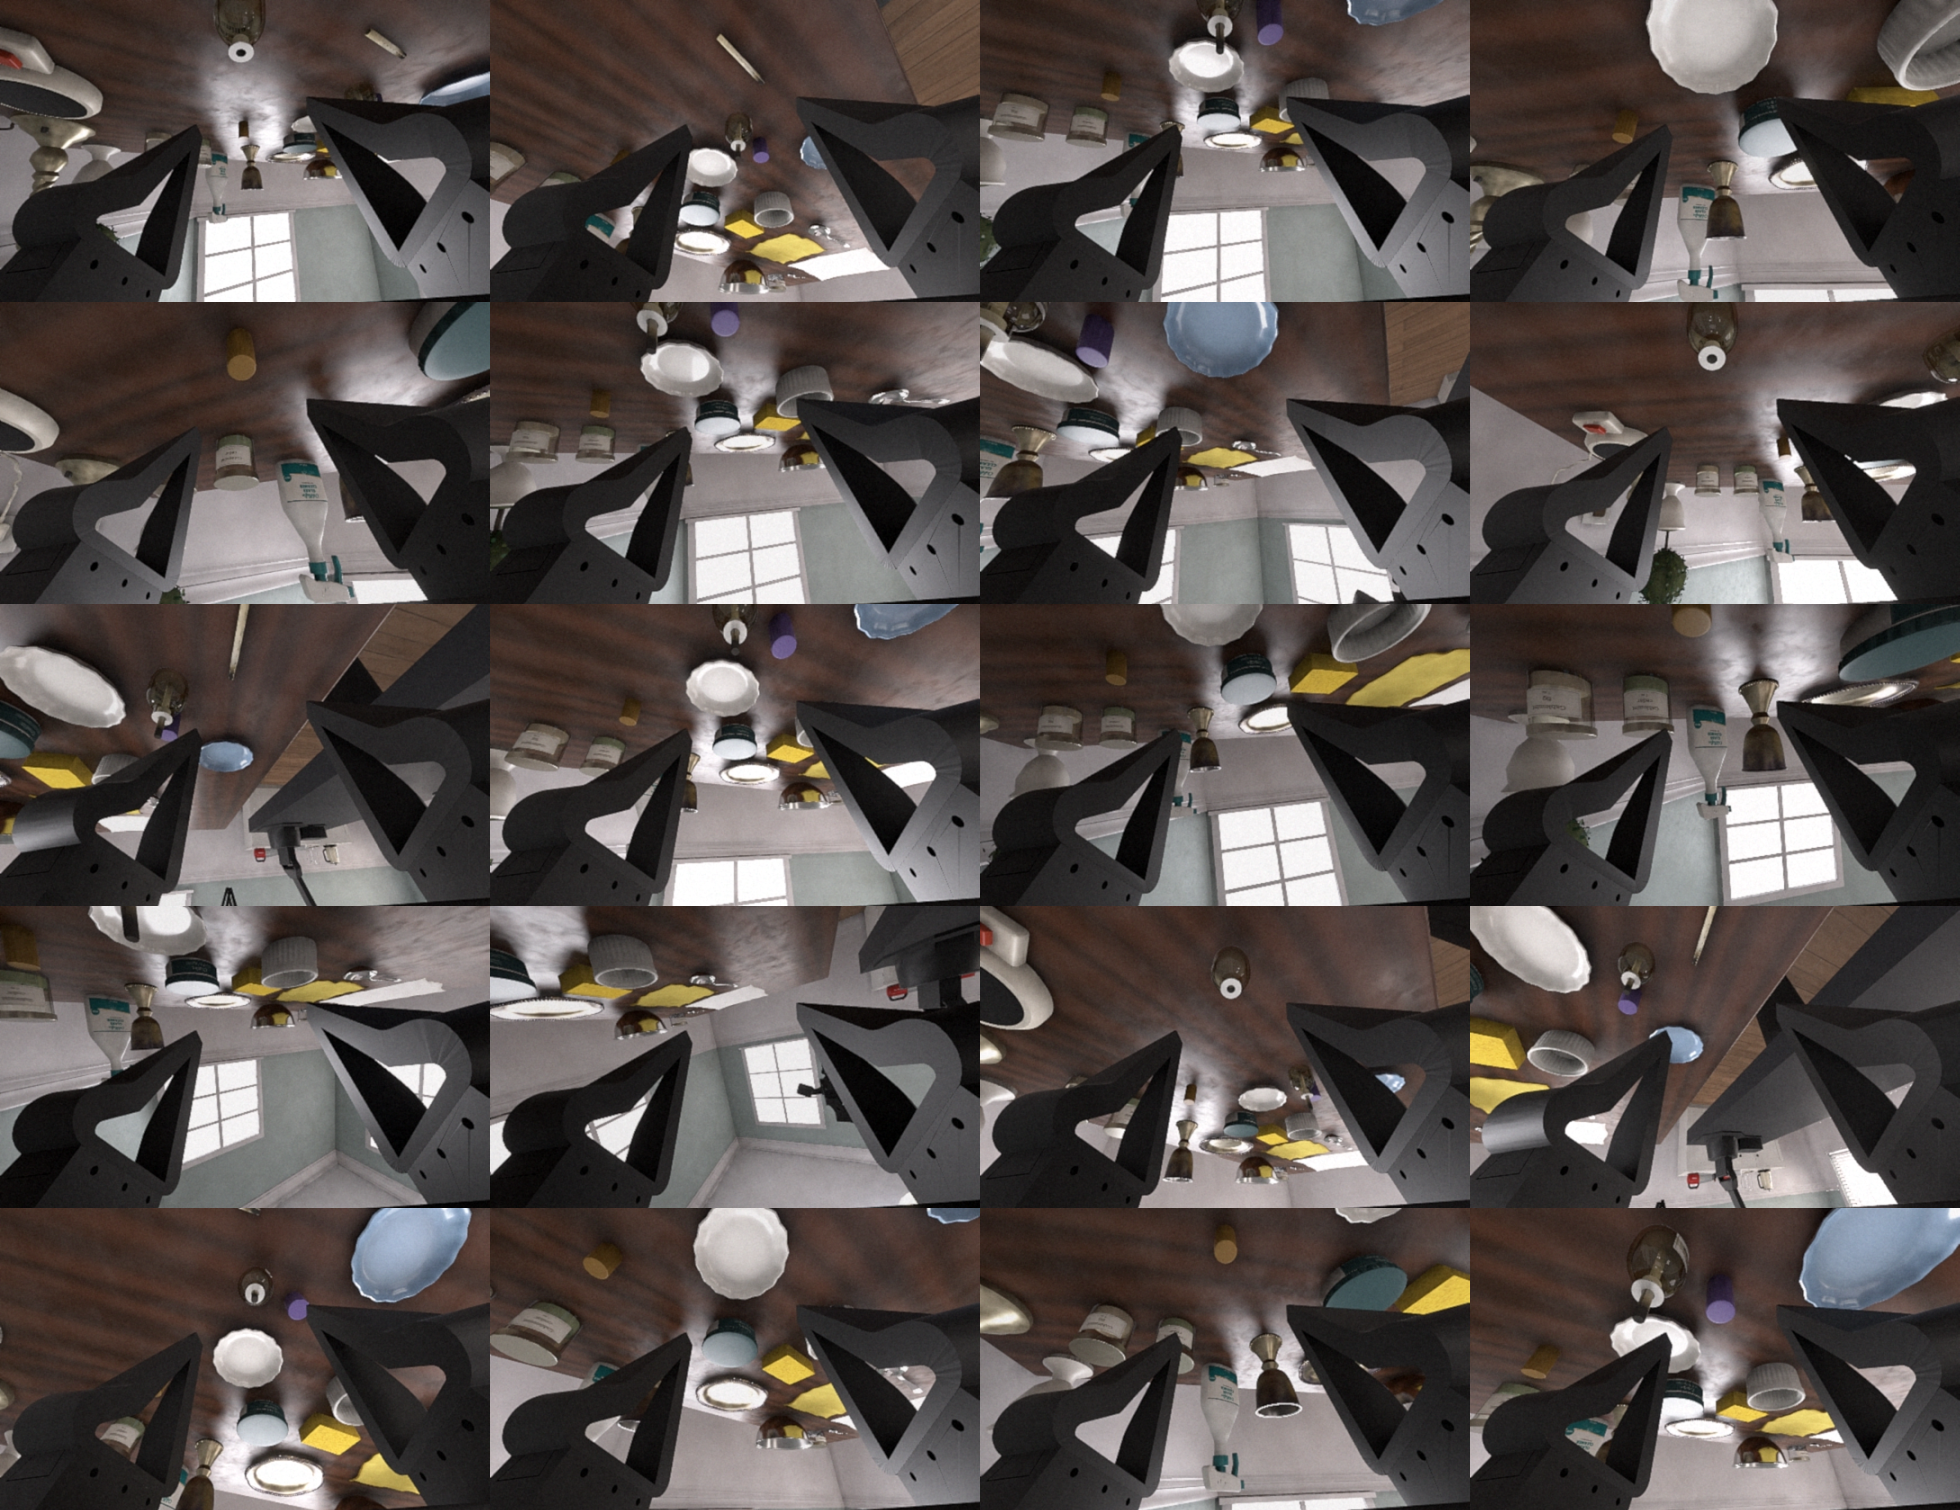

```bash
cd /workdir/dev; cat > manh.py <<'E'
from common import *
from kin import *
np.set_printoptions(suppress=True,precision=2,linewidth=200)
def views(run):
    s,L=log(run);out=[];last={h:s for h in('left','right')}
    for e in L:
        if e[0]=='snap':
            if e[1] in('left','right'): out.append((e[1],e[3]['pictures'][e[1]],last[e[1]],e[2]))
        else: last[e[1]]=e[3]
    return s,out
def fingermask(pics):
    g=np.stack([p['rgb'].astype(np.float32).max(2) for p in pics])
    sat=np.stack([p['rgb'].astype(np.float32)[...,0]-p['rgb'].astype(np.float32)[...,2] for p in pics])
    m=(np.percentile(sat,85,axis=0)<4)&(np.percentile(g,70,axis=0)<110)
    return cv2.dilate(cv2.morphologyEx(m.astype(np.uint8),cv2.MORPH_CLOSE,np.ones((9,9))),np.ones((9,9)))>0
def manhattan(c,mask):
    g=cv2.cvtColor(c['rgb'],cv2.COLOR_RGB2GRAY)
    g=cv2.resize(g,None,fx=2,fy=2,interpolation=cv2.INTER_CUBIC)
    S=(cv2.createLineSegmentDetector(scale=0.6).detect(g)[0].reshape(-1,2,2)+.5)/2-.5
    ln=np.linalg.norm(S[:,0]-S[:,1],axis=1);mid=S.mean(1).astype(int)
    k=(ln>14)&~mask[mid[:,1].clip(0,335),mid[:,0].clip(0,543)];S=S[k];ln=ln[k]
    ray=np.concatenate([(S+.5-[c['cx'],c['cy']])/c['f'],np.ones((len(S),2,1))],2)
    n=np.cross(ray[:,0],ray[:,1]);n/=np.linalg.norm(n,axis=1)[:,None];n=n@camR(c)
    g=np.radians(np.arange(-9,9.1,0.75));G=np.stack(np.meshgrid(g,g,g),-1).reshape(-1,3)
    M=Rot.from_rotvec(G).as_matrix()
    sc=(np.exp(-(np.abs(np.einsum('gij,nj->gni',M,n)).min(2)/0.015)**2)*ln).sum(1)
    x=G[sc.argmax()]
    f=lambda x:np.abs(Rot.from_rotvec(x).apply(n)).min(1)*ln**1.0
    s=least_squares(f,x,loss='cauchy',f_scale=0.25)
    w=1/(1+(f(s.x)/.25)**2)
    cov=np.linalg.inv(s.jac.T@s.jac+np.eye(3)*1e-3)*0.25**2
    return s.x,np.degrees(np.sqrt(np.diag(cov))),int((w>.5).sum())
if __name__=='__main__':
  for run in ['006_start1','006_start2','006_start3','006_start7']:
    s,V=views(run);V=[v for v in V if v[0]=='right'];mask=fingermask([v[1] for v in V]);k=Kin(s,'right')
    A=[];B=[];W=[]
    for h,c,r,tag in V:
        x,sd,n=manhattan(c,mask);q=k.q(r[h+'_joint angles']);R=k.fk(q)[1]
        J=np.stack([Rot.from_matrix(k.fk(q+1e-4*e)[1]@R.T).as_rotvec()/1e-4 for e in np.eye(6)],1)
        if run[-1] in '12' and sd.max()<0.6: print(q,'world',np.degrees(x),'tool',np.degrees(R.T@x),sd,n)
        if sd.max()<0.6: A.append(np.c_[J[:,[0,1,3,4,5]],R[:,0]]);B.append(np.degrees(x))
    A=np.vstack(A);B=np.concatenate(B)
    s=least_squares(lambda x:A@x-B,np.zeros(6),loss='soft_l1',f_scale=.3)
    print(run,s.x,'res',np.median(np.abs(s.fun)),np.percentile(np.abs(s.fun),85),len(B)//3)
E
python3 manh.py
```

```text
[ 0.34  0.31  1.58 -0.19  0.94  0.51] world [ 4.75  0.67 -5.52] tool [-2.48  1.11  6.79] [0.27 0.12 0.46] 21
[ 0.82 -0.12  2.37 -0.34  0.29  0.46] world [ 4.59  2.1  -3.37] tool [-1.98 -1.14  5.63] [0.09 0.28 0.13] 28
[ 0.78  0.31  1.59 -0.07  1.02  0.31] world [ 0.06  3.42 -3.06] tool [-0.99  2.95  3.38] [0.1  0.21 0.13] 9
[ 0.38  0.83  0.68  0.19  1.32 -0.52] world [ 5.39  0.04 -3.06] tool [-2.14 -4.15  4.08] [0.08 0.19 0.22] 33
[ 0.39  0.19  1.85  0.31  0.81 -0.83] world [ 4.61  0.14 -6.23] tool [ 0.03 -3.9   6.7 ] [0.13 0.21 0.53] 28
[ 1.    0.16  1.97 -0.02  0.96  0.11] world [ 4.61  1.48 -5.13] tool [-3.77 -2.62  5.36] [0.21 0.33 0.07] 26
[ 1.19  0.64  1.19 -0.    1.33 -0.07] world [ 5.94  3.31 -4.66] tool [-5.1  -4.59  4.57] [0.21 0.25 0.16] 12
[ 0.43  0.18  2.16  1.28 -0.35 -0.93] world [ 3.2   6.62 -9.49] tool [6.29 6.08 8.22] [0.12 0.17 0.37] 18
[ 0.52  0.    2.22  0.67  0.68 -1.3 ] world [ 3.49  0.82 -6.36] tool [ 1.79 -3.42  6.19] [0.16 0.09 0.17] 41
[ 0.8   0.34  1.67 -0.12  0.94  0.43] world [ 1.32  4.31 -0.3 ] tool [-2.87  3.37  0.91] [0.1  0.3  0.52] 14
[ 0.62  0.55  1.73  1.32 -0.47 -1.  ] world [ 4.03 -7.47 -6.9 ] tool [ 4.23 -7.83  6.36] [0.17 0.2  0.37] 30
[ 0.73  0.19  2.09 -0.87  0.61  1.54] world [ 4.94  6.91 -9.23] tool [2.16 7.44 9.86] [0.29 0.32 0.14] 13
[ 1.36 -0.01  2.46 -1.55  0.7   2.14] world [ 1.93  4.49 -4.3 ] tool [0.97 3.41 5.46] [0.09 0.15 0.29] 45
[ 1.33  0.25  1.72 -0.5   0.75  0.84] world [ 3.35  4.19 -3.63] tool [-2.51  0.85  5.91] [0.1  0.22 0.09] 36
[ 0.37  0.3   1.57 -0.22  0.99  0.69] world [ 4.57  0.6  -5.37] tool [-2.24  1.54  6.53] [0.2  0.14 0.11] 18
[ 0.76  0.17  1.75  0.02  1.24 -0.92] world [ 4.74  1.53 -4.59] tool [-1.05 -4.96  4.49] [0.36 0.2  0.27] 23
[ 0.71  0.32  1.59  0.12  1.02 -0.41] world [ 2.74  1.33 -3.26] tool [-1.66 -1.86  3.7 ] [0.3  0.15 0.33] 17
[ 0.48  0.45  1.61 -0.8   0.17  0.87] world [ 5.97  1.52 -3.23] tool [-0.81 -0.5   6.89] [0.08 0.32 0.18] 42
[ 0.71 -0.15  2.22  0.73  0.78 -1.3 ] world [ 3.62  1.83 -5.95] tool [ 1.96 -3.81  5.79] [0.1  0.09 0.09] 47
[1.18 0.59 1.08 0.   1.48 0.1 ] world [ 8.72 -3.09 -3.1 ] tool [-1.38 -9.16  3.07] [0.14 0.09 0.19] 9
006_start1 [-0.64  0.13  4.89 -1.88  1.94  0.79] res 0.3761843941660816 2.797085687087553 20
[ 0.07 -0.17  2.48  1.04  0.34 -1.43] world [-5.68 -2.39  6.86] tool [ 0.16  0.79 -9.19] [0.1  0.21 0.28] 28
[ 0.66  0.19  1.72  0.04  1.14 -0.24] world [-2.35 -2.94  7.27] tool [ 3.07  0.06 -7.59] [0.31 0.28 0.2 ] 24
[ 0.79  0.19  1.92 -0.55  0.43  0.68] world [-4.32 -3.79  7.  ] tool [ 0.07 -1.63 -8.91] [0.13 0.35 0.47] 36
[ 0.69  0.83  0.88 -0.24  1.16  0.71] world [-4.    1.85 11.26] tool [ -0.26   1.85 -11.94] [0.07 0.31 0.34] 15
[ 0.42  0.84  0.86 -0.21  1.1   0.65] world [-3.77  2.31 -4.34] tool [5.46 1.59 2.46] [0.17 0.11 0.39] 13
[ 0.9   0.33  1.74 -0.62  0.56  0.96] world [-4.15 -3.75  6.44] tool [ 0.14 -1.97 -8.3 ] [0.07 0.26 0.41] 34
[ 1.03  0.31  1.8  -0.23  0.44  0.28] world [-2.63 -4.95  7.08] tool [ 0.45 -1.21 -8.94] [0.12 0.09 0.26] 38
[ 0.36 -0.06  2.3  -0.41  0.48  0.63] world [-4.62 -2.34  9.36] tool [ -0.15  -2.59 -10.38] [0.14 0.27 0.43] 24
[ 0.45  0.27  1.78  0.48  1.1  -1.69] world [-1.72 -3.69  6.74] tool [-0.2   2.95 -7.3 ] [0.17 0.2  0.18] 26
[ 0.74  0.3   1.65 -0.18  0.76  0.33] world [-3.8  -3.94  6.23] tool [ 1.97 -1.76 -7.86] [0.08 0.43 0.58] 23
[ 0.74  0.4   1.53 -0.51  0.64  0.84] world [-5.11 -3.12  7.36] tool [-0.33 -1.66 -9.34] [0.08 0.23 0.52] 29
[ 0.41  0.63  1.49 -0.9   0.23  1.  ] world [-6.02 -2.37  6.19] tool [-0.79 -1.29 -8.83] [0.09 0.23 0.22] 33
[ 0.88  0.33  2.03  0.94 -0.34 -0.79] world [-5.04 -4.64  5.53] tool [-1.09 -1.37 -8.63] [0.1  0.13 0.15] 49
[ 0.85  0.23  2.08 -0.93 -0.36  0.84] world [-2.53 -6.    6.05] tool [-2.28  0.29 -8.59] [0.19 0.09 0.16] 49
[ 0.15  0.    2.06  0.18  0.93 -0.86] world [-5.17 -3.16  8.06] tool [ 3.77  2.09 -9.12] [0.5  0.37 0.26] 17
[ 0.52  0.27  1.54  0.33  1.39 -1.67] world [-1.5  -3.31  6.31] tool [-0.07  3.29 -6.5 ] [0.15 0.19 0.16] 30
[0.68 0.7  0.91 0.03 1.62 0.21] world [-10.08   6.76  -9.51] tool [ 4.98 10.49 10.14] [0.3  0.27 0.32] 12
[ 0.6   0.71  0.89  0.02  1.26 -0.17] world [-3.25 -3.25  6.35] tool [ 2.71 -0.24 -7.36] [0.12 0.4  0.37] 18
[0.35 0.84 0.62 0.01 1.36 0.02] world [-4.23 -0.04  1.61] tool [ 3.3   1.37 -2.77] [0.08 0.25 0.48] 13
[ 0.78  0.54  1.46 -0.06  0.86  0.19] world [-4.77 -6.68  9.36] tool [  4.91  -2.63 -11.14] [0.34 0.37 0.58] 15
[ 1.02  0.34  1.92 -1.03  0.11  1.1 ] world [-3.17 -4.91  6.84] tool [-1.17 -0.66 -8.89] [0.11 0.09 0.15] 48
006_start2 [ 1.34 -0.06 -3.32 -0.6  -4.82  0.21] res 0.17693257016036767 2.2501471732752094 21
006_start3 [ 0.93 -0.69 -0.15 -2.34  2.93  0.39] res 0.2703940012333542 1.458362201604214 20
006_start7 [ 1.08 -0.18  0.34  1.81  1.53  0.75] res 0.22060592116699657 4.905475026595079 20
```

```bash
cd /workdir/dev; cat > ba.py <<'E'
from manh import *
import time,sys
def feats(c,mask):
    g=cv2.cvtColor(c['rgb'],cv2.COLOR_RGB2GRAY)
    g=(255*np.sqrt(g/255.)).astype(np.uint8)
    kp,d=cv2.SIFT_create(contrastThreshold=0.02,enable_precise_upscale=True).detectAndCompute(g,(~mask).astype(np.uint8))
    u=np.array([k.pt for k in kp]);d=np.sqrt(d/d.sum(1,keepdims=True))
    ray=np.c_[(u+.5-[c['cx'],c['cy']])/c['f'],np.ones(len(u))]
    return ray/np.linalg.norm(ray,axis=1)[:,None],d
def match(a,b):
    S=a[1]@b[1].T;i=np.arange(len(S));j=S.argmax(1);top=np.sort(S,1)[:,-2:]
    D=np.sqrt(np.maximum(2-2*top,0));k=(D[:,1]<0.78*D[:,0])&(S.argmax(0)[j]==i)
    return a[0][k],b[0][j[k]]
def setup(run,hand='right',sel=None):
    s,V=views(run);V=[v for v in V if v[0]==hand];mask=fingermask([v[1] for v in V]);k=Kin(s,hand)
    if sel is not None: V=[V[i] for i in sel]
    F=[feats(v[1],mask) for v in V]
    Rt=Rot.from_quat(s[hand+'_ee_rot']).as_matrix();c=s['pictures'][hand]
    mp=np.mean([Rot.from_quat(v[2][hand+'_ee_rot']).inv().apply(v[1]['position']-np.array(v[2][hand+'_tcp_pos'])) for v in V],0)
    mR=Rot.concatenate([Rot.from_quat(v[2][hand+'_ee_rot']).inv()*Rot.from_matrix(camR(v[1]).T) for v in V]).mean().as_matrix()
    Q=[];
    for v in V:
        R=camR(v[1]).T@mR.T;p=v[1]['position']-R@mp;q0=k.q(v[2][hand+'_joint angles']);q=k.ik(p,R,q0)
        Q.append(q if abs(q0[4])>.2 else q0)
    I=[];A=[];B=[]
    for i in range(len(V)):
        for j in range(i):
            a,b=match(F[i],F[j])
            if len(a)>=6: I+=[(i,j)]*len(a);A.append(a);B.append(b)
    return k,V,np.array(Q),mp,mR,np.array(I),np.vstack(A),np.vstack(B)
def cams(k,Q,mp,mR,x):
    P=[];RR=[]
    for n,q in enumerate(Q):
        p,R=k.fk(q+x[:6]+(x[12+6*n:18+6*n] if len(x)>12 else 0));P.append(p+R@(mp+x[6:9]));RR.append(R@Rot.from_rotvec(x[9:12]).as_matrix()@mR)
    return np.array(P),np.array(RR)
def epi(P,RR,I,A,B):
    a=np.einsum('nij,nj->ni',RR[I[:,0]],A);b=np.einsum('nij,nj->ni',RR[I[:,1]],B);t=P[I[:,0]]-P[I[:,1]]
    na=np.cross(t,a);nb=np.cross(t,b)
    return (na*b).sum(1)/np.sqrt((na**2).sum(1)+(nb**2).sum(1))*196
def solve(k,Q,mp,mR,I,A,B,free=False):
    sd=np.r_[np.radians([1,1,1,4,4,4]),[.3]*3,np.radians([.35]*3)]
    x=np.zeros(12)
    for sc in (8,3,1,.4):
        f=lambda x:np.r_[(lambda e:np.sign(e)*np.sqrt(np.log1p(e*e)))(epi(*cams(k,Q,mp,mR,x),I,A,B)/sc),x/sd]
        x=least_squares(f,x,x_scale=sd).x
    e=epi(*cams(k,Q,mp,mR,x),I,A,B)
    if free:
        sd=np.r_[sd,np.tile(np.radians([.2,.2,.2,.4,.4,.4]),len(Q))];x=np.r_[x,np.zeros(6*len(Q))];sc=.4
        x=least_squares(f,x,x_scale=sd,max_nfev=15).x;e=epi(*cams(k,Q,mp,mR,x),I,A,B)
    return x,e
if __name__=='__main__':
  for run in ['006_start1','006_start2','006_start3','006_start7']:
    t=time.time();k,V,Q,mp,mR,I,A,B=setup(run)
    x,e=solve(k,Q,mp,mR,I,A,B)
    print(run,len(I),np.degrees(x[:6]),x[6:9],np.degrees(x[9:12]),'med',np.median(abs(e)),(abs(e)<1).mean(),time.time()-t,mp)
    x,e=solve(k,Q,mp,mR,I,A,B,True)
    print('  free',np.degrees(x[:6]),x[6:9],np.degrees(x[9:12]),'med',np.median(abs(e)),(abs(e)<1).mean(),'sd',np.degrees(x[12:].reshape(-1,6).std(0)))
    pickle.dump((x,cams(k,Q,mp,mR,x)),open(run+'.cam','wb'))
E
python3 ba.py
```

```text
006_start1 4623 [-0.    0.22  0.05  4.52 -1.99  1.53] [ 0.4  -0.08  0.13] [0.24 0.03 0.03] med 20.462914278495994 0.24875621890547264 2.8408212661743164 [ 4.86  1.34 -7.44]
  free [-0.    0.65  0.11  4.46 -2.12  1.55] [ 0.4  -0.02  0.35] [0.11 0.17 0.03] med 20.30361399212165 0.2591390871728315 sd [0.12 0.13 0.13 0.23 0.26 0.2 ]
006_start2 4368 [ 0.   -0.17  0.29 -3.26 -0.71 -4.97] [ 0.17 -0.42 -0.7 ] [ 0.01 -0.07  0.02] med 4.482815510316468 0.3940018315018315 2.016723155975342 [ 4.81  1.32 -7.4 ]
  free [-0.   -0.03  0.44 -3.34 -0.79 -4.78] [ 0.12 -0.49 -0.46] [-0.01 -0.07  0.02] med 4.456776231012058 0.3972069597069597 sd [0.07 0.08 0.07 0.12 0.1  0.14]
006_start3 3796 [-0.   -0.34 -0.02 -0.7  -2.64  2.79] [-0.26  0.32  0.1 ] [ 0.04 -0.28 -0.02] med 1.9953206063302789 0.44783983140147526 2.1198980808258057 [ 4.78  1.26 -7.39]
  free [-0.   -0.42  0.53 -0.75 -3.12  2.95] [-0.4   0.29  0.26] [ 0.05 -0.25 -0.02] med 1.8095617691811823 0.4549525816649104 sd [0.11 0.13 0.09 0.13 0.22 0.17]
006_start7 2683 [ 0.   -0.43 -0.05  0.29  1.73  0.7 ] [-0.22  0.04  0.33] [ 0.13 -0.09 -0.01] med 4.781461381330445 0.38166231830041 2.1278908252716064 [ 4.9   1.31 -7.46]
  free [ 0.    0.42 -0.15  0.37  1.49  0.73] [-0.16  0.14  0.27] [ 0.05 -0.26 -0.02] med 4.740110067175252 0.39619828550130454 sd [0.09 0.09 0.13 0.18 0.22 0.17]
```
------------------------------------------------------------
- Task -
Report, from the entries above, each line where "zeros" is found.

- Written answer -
    s=least_squares(lambda x:A@x-B,np.zeros(6),loss='soft_l1',f_scale=.3)
    x=np.zeros(12)
        sd=np.r_[sd,np.tile(np.radians([.2,.2,.2,.4,.4,.4]),len(Q))];x=np.r_[x,np.zeros(6*len(Q))];sc=.4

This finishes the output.